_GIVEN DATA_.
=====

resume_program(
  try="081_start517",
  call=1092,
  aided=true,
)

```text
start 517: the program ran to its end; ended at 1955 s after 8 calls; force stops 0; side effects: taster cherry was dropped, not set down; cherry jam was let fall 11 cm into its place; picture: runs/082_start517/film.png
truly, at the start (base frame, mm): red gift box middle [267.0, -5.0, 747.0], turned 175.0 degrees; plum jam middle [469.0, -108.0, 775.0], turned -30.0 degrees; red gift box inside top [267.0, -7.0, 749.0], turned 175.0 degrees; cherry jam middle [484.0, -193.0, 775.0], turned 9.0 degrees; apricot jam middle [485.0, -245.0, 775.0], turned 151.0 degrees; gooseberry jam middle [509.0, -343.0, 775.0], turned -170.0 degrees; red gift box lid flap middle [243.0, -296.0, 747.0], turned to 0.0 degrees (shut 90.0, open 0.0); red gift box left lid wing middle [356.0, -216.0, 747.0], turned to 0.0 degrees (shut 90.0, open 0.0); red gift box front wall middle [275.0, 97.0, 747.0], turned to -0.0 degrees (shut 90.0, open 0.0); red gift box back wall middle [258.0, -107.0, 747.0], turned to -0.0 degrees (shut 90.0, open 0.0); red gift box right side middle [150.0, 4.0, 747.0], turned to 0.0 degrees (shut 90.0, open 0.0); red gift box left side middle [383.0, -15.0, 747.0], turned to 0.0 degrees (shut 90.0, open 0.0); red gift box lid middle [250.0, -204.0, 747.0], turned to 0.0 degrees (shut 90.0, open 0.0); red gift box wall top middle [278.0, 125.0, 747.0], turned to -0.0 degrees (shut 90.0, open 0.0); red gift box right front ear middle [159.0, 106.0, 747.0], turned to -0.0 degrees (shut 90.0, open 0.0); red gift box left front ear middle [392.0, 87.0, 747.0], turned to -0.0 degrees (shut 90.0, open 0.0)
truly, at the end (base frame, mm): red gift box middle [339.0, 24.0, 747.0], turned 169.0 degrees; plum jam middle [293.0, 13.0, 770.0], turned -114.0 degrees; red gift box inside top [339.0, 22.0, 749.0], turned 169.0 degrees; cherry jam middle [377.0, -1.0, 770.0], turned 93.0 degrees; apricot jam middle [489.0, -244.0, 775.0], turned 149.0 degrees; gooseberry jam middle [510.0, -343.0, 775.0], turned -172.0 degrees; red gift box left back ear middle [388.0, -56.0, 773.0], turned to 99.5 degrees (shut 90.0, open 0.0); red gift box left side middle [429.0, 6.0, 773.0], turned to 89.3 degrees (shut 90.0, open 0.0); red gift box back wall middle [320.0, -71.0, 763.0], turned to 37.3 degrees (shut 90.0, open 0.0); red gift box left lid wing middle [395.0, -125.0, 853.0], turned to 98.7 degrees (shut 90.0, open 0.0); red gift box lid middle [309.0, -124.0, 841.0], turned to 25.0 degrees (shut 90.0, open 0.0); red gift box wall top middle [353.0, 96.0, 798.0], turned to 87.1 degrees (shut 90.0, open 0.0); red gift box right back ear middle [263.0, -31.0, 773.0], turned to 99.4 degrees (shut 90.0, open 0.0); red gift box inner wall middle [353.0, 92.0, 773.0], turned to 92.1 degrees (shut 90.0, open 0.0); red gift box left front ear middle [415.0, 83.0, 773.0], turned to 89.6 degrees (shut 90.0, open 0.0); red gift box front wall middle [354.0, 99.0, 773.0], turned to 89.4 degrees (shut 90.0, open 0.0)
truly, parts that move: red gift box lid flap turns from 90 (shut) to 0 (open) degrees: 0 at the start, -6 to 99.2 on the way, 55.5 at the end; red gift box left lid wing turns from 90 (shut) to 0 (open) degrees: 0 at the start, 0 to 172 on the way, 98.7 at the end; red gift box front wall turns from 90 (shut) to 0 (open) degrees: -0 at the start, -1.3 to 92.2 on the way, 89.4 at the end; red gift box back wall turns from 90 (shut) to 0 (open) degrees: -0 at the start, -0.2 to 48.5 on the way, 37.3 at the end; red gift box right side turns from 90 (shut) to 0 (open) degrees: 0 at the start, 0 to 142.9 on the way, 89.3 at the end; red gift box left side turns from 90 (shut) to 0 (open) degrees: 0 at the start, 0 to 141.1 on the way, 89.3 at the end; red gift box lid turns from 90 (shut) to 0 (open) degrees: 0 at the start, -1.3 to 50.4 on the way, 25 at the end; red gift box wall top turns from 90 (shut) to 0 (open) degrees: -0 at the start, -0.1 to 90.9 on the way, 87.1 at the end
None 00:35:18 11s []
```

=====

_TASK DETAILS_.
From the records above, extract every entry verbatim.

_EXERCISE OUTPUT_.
resume_program(
  try="081_start517",
  call=1092,
  aided=true,
)

```text
start 517: the program ran to its end; ended at 1955 s after 8 calls; force stops 0; side effects: taster cherry was dropped, not set down; cherry jam was let fall 11 cm into its place; picture: runs/082_start517/film.png
truly, at the start (base frame, mm): red gift box middle [267.0, -5.0, 747.0], turned 175.0 degrees; plum jam middle [469.0, -108.0, 775.0], turned -30.0 degrees; red gift box inside top [267.0, -7.0, 749.0], turned 175.0 degrees; cherry jam middle [484.0, -193.0, 775.0], turned 9.0 degrees; apricot jam middle [485.0, -245.0, 775.0], turned 151.0 degrees; gooseberry jam middle [509.0, -343.0, 775.0], turned -170.0 degrees; red gift box lid flap middle [243.0, -296.0, 747.0], turned to 0.0 degrees (shut 90.0, open 0.0); red gift box left lid wing middle [356.0, -216.0, 747.0], turned to 0.0 degrees (shut 90.0, open 0.0); red gift box front wall middle [275.0, 97.0, 747.0], turned to -0.0 degrees (shut 90.0, open 0.0); red gift box back wall middle [258.0, -107.0, 747.0], turned to -0.0 degrees (shut 90.0, open 0.0); red gift box right side middle [150.0, 4.0, 747.0], turned to 0.0 degrees (shut 90.0, open 0.0); red gift box left side middle [383.0, -15.0, 747.0], turned to 0.0 degrees (shut 90.0, open 0.0); red gift box lid middle [250.0, -204.0, 747.0], turned to 0.0 degrees (shut 90.0, open 0.0); red gift box wall top middle [278.0, 125.0, 747.0], turned to -0.0 degrees (shut 90.0, open 0.0); red gift box right front ear middle [159.0, 106.0, 747.0], turned to -0.0 degrees (shut 90.0, open 0.0); red gift box left front ear middle [392.0, 87.0, 747.0], turned to -0.0 degrees (shut 90.0, open 0.0)
truly, at the end (base frame, mm): red gift box middle [339.0, 24.0, 747.0], turned 169.0 degrees; plum jam middle [293.0, 13.0, 770.0], turned -114.0 degrees; red gift box inside top [339.0, 22.0, 749.0], turned 169.0 degrees; cherry jam middle [377.0, -1.0, 770.0], turned 93.0 degrees; apricot jam middle [489.0, -244.0, 775.0], turned 149.0 degrees; gooseberry jam middle [510.0, -343.0, 775.0], turned -172.0 degrees; red gift box left back ear middle [388.0, -56.0, 773.0], turned to 99.5 degrees (shut 90.0, open 0.0); red gift box left side middle [429.0, 6.0, 773.0], turned to 89.3 degrees (shut 90.0, open 0.0); red gift box back wall middle [320.0, -71.0, 763.0], turned to 37.3 degrees (shut 90.0, open 0.0); red gift box left lid wing middle [395.0, -125.0, 853.0], turned to 98.7 degrees (shut 90.0, open 0.0); red gift box lid middle [309.0, -124.0, 841.0], turned to 25.0 degrees (shut 90.0, open 0.0); red gift box wall top middle [353.0, 96.0, 798.0], turned to 87.1 degrees (shut 90.0, open 0.0); red gift box right back ear middle [263.0, -31.0, 773.0], turned to 99.4 degrees (shut 90.0, open 0.0); red gift box inner wall middle [353.0, 92.0, 773.0], turned to 92.1 degrees (shut 90.0, open 0.0); red gift box left front ear middle [415.0, 83.0, 773.0], turned to 89.6 degrees (shut 90.0, open 0.0); red gift box front wall middle [354.0, 99.0, 773.0], turned to 89.4 degrees (shut 90.0, open 0.0)
truly, parts that move: red gift box lid flap turns from 90 (shut) to 0 (open) degrees: 0 at the start, -6 to 99.2 on the way, 55.5 at the end; red gift box left lid wing turns from 90 (shut) to 0 (open) degrees: 0 at the start, 0 to 172 on the way, 98.7 at the end; red gift box front wall turns from 90 (shut) to 0 (open) degrees: -0 at the start, -1.3 to 92.2 on the way, 89.4 at the end; red gift box back wall turns from 90 (shut) to 0 (open) degrees: -0 at the start, -0.2 to 48.5 on the way, 37.3 at the end; red gift box right side turns from 90 (shut) to 0 (open) degrees: 0 at the start, 0 to 142.9 on the way, 89.3 at the end; red gift box left side turns from 90 (shut) to 0 (open) degrees: 0 at the start, 0 to 141.1 on the way, 89.3 at the end; red gift box lid turns from 90 (shut) to 0 (open) degrees: 0 at the start, -1.3 to 50.4 on the way, 25 at the end; red gift box wall top turns from 90 (shut) to 0 (open) degrees: -0 at the start, -0.1 to 90.9 on the way, 87.1 at the end
None 00:35:18 11s []
```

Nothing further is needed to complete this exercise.